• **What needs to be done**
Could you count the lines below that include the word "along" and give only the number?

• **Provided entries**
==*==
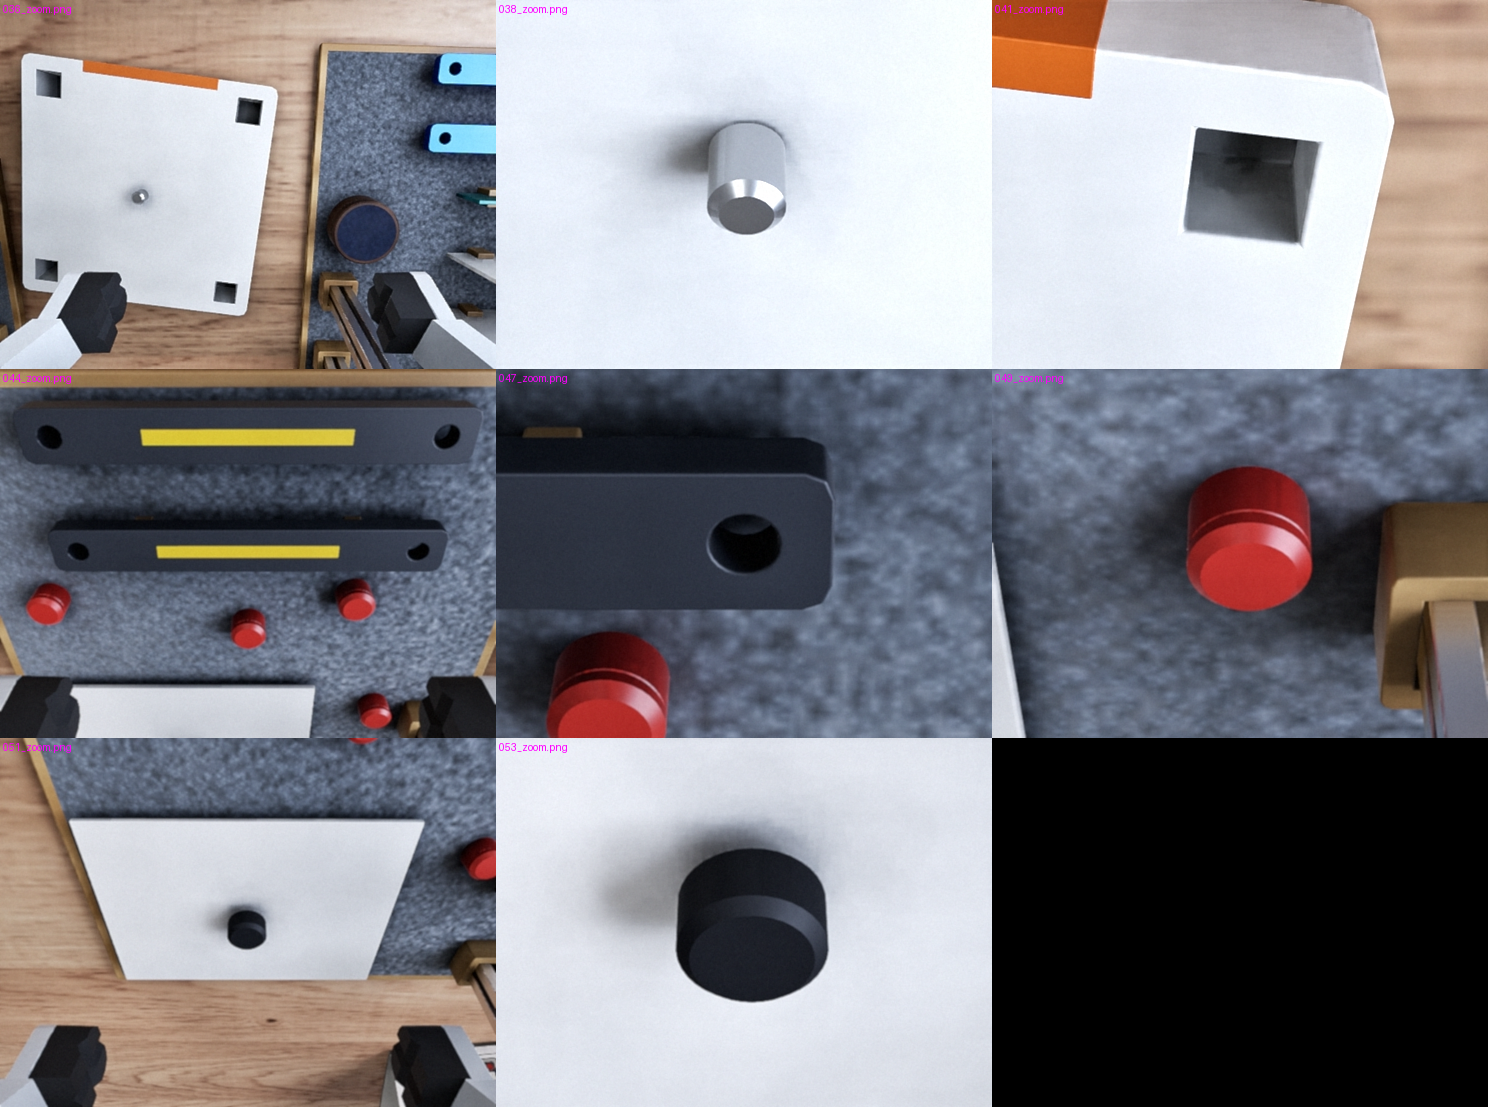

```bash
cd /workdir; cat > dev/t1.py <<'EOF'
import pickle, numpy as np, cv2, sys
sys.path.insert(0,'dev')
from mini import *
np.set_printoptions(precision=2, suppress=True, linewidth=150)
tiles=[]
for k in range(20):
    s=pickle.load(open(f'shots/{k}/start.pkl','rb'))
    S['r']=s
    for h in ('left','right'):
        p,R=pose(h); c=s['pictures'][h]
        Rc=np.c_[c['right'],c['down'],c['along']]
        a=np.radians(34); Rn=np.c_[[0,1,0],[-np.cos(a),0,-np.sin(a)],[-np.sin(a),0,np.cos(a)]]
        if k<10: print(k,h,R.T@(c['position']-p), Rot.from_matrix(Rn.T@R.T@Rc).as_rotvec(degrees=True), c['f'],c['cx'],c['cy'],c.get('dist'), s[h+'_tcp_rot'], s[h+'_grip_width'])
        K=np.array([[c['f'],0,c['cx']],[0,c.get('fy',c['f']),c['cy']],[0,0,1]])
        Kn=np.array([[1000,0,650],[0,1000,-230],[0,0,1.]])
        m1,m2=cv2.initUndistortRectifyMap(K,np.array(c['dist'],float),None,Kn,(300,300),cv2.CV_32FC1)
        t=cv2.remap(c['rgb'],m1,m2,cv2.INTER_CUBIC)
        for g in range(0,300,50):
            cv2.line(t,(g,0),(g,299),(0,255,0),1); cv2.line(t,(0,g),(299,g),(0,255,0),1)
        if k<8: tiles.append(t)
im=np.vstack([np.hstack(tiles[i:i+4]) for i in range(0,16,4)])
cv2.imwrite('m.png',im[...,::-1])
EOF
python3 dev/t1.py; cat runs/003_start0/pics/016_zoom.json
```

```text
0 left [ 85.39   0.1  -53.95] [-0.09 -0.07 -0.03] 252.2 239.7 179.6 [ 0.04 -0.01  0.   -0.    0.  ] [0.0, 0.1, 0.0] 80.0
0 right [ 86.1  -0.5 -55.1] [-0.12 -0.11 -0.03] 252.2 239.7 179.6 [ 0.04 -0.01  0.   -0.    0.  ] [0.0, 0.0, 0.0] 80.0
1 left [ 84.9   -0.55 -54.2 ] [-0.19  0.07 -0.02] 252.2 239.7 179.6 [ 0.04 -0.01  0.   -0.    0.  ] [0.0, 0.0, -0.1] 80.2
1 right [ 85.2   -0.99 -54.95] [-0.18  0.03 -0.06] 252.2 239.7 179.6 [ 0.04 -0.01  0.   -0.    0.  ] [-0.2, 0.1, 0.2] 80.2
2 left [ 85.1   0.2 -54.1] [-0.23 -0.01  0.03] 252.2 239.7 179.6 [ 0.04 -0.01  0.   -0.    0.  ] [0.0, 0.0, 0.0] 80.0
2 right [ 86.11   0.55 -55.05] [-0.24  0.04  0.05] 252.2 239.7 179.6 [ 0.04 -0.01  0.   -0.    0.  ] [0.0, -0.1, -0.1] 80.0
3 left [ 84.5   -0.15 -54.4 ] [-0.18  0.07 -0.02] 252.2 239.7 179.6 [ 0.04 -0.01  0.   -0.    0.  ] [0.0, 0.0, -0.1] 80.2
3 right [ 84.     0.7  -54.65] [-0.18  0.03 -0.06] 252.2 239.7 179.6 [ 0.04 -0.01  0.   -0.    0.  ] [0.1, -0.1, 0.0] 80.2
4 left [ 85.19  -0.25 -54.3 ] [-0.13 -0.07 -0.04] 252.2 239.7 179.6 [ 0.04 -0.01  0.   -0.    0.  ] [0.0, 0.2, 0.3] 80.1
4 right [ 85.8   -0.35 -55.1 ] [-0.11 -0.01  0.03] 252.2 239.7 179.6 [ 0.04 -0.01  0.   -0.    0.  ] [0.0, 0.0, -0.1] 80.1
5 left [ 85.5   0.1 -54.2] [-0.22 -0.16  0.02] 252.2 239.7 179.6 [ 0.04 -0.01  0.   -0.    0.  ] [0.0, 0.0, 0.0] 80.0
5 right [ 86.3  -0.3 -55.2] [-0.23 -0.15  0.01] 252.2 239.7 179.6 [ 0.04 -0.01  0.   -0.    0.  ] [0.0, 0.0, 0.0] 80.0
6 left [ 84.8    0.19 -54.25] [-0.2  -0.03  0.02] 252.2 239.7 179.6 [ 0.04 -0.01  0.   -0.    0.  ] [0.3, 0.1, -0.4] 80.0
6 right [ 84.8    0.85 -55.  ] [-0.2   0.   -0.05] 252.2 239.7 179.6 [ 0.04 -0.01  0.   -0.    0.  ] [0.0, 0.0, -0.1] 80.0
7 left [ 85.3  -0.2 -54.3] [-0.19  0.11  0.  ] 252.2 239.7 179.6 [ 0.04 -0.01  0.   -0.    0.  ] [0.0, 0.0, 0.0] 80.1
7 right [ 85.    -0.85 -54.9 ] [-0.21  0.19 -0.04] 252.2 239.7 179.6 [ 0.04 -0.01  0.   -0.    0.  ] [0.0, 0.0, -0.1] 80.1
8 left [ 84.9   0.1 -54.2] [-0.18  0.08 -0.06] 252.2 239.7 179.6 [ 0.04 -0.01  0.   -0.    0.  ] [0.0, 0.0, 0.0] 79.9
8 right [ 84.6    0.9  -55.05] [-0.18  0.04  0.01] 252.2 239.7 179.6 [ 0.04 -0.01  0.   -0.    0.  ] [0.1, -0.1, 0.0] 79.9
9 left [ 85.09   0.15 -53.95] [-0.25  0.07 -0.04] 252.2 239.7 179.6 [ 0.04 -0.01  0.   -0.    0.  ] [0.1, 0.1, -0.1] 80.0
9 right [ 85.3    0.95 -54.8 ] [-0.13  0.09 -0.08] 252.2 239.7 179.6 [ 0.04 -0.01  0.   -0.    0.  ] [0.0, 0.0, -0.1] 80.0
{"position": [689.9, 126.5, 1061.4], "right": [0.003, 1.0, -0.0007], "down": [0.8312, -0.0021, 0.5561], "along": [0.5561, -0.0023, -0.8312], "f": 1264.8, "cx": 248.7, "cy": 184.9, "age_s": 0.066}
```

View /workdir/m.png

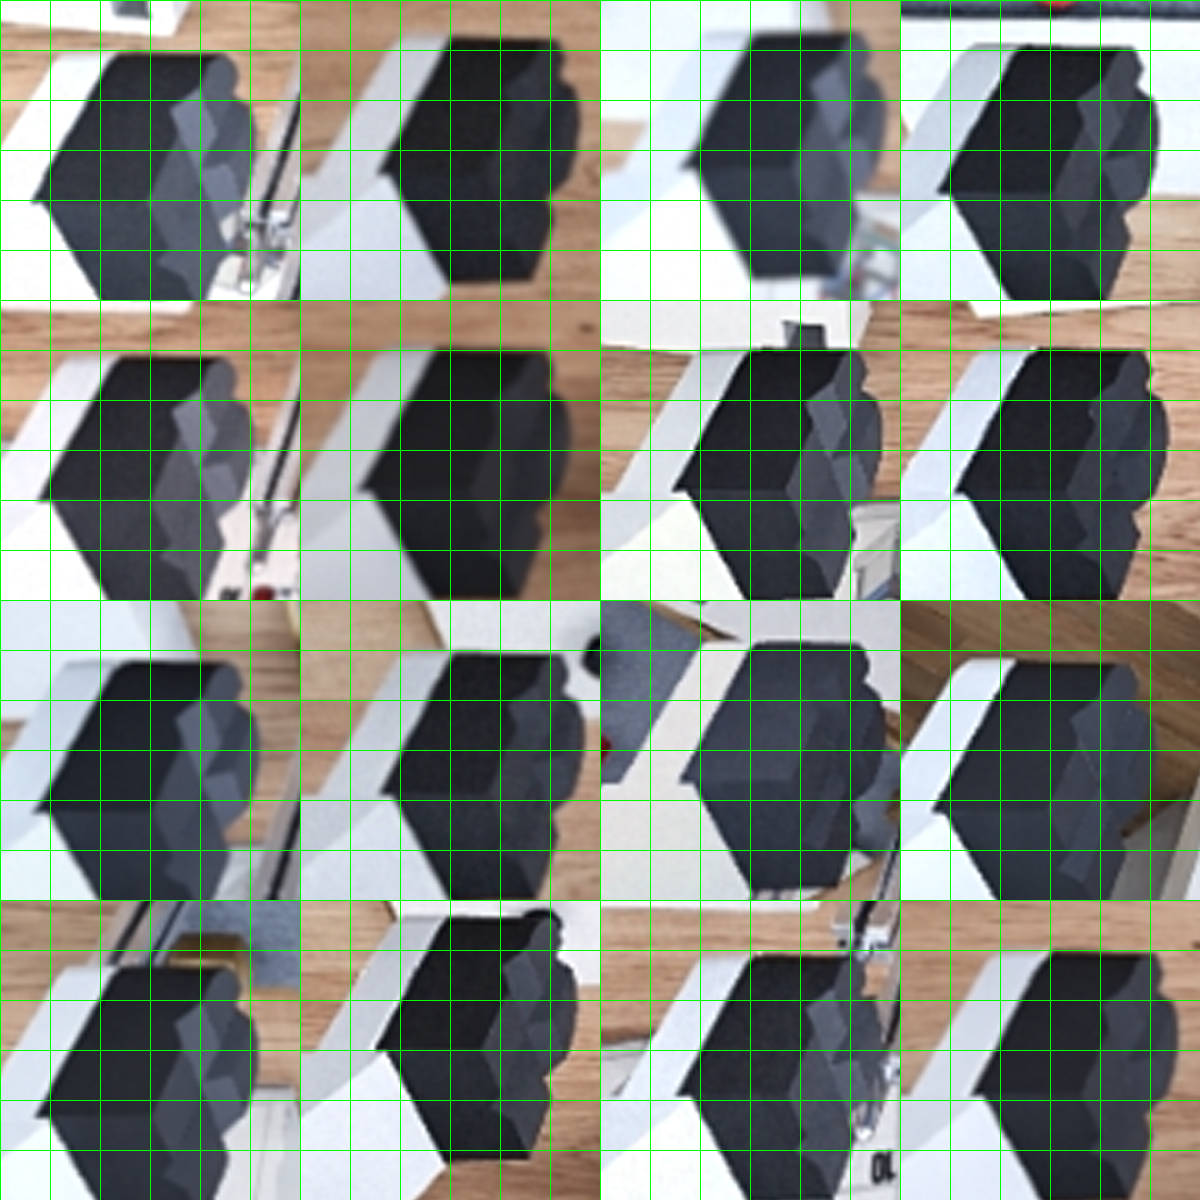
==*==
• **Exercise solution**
2